Pubdate: Tue, 21 Dec 1999
Source: Los Angeles Times (CA)
Copyright: 1999 Los Angeles Times
Contact:  Times Mirror Square, Los Angeles, CA 90053
Fax: (213) 237-4712
Website: http://www.latimes.com/
Forum: http://www.latimes.com/home/discuss/
Author: David Rosenzweig, Times Staff Writer

3 CONVICTED OF LAUNDERING DRUG MONEY

A Los Angeles federal jury convicted three Venezuelans--a banker, a lawyer
and a businessman - on Monday after a trial climaxing the biggest narcotics
money laundering case in U.S. history.

The five-week trial was an outgrowth of Operation Casablanca, a lengthy
undercover probe that targeted Mexican and Venezuelan banks along with
money launderers for the Juarez and Cali drug cartels.

Those convicted Monday were among 100 foreign citizens and three Mexican
banks indicted last year on money laundering charges. Sixty people remain
fugitives. Prosecutors also seized about $60 million from the U.S. assets
of 14 foreign-based banks whose employees were implicated in the case.

The investigation, conducted by the U.S. Customs Service with the help of a
Colombian-born drug dealer turned informer, also sparked a major diplomatic
flap with Mexico. Officials there complained that they were kept in the
dark about a probe on their own soil.

After deliberating two days, the Los Angeles jury returned guilty verdicts
Monday on all counts against Carmen Salima Yrigoyen, 45, an attorney and
former judge from Caracas; Carlos Izurieta Valery, 54, an investment
broker, and Esperanza de Saad, 56, who operated the Miami office of the
government-owned Banco Industrial De Venezuela.

Salima and Izurieta were accused of directing the undercover agents to
supposedly crooked bankers through whom the agents laundered $9.5 million
in drug money.

De Saad, accused of helping to launder $4 million of those funds, protested
that she was illegally entrapped.

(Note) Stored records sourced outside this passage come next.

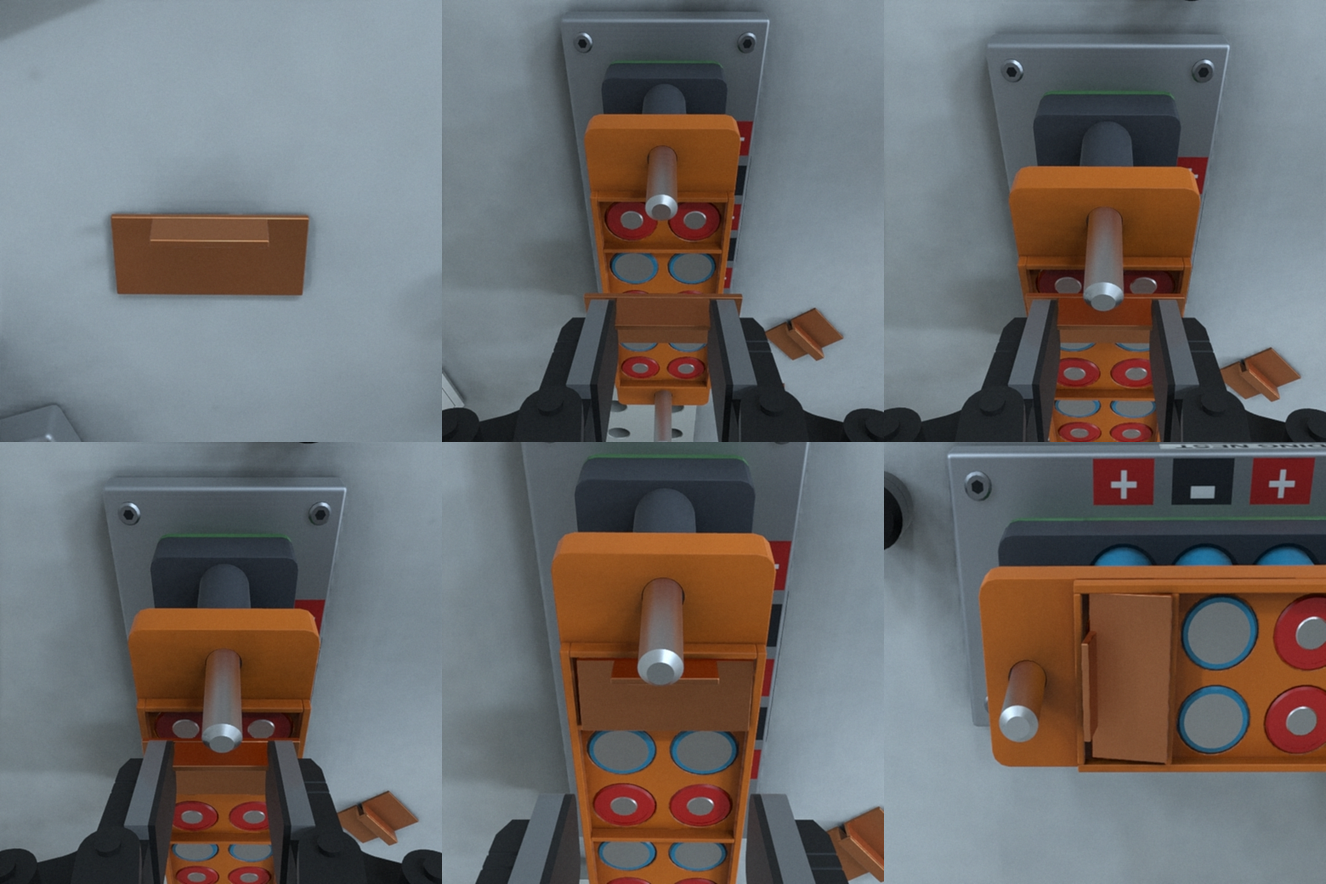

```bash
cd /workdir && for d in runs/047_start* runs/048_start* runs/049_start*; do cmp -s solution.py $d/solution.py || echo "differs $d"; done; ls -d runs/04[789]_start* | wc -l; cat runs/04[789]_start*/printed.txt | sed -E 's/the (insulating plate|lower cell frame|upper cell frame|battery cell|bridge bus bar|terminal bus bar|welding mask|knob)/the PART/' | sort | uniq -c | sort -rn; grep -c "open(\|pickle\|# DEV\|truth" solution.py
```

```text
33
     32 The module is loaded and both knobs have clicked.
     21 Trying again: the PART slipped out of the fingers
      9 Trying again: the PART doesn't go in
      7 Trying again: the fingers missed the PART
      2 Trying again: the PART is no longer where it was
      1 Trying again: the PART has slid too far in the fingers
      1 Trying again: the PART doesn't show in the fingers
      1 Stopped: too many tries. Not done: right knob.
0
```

She is a member of a politically
prominent Venezuelan family. Her brother, Luis Raul

Matos Azocar, is a former Venezuelan finance minister who served in the
national legislature, as did her father.

Judge Bernard Friedman allowed de Saad to remain free on $1-million bond
while he considers a previous motion for acquittal on grounds of
insufficient evidence and illegal entrapment. Prosecutors had asked that
she be jailed immediately.

Salima and Izurieta were taken back to the federal Metropolitan Detention
Center, where they have been held without bail since their arrest in May
1998. Assistant U.S. Attys. Duane R. Lyons, Robert E. Dugdale and Diana L.
Pauli, who prosecuted the case, expressed satisfaction with the jury's
verdict convicting Salima on 23 criminal counts and Izurieta and de Saad on
11 each.

Lyons, the lead prosecutor, said in response to a question that he is
"concerned" that the trial judge is still considering de Saad's motion for
an acquittal. "We see no reason to disregard the jury's verdict,"

Lyons said. Friedman promised to issue a written ruling soon.

The three defendants are scheduled to be sentenced in April. Under federal
sentencing guidelines, Salima faces a term of about 10 years in prison, and
de Saad and Izurieta could each receive terms of eight to 10 years.

After her conviction, an angry de Saad complained to a reporter of being
deceived by Salima as well as the undercover agents.

In secretly recorded video and audio tapes played for the jury, Salima told
the undercover agents that de Saad and Izurieta knew that the money came
from illicit sources, though she cautioned the agents not to specifically
mention drug money when talking to the pair.

Izurieta's lawyer, William S. Harris, told the jury that Salima's remarks
incriminating his client were "a lot of malarkey," and de Saad's attorney,
Joseph C. Beeler, said Salima was given to wild statements that "cannot be
trusted." They also accused the government's undercover operative, Fred
Mendoza, of dropping only vague, unintelligible hints that the money
belonged to Colombian drug dealers, a claim denied by prosecutors.

Last month, an associate of Salima, Jose Perez, pleaded guilty to a
conspiracy count in a deal with prosecutors on the eve of trial. He was
sentenced to time already served and was allowed to return to Venezuela.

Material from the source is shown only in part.